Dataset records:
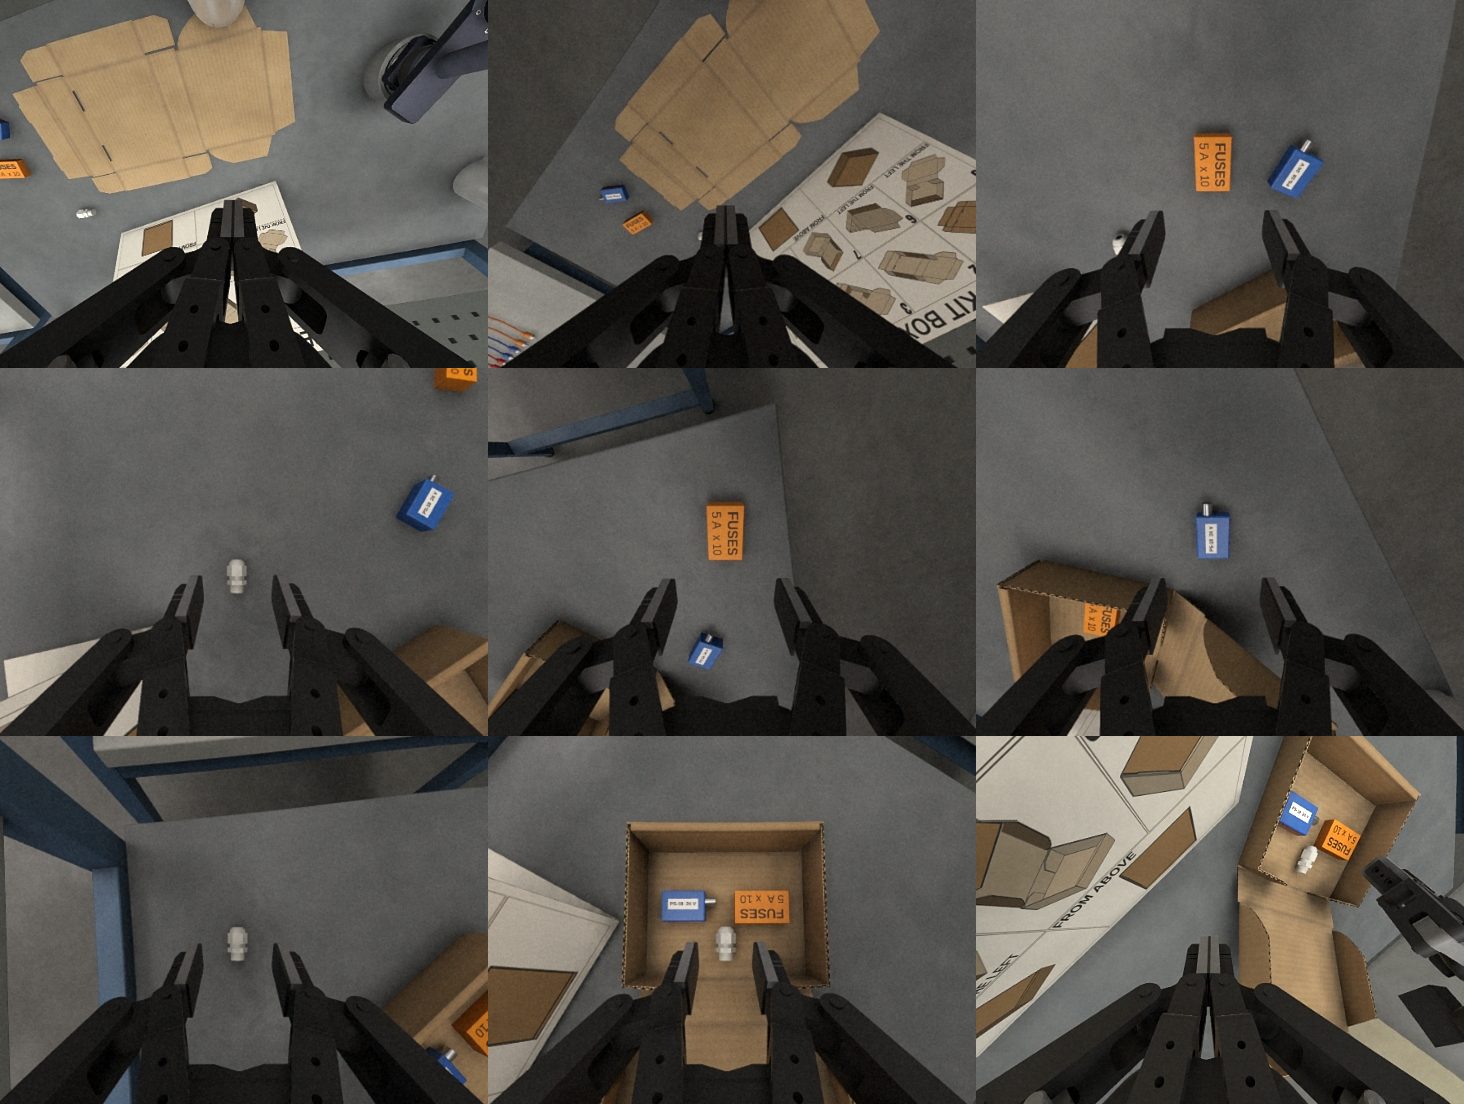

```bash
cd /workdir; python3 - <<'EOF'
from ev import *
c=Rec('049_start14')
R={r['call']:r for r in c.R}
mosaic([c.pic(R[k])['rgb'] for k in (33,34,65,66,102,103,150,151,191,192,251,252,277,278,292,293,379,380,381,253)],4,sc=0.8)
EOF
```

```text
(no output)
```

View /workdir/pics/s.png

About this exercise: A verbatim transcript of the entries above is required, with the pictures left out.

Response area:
```bash
cd /workdir; python3 - <<'EOF'
from ev import *
c=Rec('049_start14')
R={r['call']:r for r in c.R}
mosaic([c.pic(R[k])['rgb'] for k in (33,34,65,66,102,103,150,151,191,192,251,252,277,278,292,293,379,380,381,253)],4,sc=0.8)
EOF
```

```text
(no output)
```

View /workdir/pics/s.png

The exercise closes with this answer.